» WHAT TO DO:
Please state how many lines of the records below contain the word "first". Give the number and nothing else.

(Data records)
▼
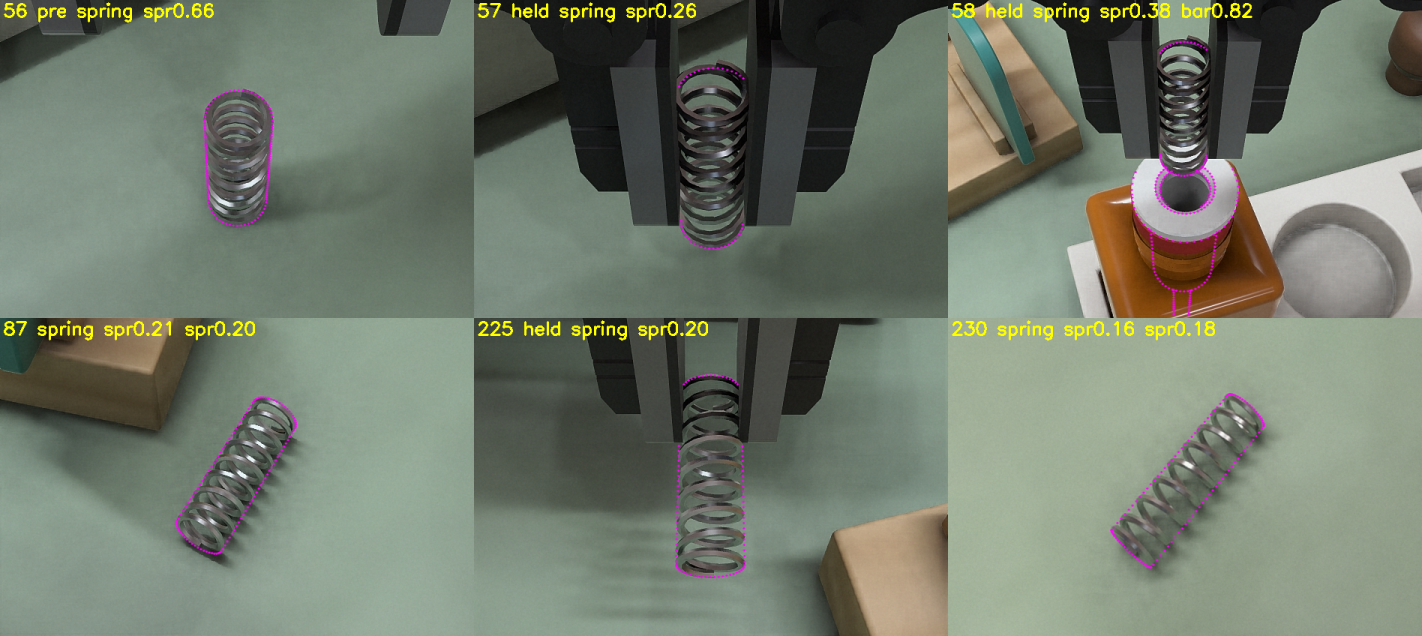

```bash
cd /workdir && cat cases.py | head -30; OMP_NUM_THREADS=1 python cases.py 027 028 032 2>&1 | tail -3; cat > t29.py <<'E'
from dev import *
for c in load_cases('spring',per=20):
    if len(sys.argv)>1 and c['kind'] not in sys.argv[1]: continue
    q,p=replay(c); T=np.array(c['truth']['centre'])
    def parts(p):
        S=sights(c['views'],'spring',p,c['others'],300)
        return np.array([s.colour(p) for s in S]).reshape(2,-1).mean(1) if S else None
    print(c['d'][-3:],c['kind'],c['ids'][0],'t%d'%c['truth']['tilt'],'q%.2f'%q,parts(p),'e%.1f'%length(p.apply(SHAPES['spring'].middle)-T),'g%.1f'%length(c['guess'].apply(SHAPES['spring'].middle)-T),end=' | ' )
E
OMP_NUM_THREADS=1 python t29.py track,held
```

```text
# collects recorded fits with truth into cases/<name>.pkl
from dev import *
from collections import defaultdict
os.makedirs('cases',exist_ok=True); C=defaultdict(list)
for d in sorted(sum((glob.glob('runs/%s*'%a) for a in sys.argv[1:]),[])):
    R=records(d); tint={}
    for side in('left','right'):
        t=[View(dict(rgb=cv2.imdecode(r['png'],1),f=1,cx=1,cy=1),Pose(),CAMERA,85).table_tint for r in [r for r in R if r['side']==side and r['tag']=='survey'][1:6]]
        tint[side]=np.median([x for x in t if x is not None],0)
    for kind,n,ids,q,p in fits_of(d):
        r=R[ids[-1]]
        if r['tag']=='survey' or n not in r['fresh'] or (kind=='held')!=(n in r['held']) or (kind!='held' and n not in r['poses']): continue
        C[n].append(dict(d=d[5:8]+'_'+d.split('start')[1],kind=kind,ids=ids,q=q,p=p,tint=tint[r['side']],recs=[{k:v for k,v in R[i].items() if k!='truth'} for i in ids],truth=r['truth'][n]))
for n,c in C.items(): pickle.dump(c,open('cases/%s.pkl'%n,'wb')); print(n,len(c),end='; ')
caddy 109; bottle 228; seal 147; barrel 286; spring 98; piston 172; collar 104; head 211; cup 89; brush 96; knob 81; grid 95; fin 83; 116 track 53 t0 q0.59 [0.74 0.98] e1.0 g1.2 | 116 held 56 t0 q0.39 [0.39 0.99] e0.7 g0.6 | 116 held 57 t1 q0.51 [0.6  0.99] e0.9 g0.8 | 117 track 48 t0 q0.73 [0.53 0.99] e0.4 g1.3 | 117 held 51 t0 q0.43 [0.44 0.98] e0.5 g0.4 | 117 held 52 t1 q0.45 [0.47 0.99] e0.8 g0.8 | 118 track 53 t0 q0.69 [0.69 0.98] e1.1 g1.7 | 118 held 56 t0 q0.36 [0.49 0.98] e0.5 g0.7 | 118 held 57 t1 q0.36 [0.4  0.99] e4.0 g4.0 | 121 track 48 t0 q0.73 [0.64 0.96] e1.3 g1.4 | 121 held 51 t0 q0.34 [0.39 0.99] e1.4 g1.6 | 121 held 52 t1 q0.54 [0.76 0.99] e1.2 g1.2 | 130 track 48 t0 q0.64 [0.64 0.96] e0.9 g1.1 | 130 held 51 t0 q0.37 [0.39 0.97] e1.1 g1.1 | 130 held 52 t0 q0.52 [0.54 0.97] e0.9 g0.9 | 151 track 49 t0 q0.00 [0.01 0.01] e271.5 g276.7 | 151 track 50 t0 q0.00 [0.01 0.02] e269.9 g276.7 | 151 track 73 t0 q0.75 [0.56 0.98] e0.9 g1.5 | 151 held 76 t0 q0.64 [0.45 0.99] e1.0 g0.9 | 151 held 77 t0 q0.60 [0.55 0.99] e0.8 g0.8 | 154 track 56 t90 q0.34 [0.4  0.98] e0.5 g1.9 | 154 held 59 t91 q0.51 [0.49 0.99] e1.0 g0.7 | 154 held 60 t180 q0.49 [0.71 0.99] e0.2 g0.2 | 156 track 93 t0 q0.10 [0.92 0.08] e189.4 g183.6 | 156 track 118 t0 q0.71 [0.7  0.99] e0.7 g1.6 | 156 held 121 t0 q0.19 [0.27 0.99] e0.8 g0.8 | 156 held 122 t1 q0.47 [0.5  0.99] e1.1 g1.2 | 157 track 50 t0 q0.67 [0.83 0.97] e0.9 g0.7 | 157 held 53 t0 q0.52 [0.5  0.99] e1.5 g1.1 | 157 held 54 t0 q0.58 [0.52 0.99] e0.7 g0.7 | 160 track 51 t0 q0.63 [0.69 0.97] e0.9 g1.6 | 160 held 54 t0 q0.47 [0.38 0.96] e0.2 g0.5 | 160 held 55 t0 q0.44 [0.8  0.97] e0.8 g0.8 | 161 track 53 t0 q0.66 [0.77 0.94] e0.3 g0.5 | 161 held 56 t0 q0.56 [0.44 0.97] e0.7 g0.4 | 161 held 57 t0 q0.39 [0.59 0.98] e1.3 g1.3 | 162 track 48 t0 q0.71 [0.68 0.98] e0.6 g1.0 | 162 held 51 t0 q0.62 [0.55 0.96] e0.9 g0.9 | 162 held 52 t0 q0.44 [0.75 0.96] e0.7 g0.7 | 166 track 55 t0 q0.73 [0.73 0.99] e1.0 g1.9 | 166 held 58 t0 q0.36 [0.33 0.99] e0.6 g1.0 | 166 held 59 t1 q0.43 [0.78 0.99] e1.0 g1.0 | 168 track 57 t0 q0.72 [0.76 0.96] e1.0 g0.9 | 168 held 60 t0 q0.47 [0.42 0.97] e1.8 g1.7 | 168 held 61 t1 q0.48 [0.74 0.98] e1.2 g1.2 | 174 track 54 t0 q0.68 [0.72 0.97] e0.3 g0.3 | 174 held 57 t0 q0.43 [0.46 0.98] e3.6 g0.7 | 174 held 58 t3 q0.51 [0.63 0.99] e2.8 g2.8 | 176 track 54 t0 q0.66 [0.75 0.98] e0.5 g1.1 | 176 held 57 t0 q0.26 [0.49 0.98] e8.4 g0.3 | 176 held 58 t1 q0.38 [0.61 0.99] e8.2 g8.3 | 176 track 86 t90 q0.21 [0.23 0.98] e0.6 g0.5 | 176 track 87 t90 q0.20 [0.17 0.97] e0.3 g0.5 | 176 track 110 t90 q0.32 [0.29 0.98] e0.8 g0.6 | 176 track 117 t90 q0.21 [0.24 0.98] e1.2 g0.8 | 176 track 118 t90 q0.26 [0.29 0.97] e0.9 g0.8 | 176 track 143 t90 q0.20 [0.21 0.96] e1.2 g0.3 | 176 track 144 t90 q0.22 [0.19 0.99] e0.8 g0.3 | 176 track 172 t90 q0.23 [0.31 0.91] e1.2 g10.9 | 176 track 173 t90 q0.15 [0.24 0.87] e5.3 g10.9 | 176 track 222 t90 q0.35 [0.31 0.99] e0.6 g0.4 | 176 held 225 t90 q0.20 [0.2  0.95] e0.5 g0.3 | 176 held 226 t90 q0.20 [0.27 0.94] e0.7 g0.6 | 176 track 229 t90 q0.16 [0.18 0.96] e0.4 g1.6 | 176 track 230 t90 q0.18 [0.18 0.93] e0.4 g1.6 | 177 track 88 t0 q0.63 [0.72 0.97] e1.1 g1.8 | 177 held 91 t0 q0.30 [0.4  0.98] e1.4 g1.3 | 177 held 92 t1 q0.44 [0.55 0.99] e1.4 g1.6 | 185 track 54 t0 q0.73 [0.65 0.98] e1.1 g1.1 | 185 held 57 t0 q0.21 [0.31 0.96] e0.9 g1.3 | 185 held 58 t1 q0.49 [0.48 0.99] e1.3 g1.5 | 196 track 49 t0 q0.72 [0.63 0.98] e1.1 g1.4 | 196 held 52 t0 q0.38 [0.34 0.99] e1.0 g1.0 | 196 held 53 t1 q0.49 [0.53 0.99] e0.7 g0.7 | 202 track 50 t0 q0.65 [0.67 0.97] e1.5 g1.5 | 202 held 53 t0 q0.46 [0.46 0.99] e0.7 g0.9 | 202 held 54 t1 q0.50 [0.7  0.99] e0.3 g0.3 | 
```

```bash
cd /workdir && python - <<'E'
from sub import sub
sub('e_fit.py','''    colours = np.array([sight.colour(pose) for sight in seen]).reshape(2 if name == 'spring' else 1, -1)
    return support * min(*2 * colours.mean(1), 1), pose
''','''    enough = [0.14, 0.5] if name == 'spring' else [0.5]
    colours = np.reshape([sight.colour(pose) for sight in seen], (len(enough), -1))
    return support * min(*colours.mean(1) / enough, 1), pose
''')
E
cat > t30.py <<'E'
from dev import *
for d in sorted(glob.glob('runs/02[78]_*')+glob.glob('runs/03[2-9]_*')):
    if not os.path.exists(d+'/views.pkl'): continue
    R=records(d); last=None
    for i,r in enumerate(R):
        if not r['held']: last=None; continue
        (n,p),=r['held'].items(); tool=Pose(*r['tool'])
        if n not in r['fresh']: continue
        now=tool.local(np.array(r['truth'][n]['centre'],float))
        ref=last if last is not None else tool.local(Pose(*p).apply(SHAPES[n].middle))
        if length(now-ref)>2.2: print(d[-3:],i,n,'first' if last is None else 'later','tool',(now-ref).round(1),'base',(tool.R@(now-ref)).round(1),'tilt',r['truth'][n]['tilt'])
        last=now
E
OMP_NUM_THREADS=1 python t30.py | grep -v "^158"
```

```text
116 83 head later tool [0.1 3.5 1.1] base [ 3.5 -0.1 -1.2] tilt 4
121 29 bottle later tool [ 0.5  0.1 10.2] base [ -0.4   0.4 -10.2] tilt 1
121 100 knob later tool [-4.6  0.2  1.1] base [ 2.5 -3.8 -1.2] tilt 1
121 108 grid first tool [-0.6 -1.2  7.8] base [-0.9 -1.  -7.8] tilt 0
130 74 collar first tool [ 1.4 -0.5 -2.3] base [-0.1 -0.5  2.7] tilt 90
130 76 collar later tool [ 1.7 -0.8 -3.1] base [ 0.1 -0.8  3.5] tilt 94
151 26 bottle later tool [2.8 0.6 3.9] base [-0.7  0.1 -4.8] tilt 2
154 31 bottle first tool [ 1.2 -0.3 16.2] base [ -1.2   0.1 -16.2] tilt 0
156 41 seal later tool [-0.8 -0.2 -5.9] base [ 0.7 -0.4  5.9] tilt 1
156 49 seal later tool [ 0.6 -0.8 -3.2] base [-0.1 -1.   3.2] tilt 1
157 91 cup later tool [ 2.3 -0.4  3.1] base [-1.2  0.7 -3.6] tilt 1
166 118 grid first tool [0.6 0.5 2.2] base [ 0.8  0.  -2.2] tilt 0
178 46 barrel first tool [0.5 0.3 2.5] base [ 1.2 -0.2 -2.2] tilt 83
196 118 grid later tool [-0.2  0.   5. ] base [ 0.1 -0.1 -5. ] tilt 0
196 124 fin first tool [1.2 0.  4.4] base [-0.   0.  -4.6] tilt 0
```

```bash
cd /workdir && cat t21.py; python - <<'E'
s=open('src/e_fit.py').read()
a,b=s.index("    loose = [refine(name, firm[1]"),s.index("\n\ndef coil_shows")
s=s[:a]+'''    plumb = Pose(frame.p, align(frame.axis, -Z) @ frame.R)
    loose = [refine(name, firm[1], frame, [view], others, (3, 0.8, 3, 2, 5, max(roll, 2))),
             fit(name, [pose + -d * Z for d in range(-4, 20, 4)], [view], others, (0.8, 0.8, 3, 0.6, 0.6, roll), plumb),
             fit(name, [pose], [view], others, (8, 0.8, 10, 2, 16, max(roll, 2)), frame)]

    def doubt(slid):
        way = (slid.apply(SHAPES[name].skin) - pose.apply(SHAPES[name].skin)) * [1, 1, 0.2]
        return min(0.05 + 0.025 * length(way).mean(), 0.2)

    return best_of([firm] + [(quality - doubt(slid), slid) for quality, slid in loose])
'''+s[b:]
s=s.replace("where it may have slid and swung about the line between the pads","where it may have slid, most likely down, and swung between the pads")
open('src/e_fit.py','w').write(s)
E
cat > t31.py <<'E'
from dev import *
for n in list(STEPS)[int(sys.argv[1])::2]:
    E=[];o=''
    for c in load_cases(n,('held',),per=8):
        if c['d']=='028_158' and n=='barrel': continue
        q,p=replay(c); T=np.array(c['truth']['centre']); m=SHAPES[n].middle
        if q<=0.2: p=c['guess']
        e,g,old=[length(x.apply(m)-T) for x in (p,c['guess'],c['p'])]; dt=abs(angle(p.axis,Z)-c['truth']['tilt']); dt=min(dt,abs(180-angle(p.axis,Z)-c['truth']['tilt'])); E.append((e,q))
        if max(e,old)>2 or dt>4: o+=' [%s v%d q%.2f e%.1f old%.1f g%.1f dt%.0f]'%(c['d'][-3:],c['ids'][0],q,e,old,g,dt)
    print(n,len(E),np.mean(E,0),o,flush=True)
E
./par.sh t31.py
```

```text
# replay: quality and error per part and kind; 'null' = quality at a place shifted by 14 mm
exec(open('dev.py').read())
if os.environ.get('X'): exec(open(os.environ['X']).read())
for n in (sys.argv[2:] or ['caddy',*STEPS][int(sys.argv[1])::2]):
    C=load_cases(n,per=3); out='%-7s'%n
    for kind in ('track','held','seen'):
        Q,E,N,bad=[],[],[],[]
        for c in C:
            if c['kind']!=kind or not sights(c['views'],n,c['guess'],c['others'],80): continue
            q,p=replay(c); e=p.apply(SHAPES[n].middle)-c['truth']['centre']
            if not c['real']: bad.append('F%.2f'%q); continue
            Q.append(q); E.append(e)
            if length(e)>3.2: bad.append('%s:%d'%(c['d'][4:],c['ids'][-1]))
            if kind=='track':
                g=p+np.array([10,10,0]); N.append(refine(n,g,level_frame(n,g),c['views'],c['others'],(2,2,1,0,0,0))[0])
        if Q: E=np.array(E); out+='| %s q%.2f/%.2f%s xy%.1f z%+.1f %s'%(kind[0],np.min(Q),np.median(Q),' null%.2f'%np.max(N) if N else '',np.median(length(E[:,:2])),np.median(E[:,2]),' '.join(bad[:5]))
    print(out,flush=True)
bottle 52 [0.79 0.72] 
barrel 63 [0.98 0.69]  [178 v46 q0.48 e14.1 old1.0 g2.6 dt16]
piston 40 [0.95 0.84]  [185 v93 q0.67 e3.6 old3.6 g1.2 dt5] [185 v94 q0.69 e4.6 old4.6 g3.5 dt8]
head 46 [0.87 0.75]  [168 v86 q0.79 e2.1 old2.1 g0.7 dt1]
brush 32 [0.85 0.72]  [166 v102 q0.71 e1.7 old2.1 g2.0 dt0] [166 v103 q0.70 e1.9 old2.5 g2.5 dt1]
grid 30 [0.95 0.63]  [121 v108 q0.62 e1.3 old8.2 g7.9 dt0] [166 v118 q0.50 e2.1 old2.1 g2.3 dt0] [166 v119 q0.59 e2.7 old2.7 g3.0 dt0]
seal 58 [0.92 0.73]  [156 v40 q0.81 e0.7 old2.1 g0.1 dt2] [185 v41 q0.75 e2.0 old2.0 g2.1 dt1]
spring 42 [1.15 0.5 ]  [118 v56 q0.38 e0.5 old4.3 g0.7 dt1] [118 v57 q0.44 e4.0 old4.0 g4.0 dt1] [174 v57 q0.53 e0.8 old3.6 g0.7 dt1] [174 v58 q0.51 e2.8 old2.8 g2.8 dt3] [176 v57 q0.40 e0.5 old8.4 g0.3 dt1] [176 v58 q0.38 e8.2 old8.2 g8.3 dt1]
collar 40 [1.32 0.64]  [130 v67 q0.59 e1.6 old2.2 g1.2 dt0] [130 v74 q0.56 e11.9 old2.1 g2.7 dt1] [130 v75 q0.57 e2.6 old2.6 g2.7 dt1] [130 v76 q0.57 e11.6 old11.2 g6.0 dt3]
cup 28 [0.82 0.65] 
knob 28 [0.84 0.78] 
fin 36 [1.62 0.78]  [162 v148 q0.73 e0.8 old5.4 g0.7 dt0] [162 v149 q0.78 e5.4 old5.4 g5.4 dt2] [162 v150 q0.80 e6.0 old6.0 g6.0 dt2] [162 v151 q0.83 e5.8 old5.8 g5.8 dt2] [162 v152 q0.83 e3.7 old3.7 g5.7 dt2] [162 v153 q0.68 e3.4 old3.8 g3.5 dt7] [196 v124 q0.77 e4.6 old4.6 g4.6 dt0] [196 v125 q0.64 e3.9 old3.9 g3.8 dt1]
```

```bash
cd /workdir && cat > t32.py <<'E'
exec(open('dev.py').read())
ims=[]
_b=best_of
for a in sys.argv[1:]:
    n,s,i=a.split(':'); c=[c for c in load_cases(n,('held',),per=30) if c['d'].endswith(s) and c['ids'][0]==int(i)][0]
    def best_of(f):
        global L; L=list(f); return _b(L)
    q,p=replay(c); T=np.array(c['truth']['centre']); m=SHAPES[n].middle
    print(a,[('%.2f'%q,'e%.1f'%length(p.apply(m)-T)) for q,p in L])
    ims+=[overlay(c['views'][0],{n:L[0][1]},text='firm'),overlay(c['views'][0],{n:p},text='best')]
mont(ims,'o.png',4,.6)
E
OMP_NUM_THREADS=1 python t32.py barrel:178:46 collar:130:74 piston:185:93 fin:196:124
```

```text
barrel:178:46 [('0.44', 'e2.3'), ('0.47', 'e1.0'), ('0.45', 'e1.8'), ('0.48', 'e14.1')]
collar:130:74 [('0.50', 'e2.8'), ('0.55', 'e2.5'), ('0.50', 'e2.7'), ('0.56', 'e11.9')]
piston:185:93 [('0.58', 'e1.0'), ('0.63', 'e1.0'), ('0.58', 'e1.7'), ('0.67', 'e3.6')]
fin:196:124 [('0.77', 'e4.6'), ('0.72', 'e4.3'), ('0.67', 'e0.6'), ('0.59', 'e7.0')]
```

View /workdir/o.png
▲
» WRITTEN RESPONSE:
7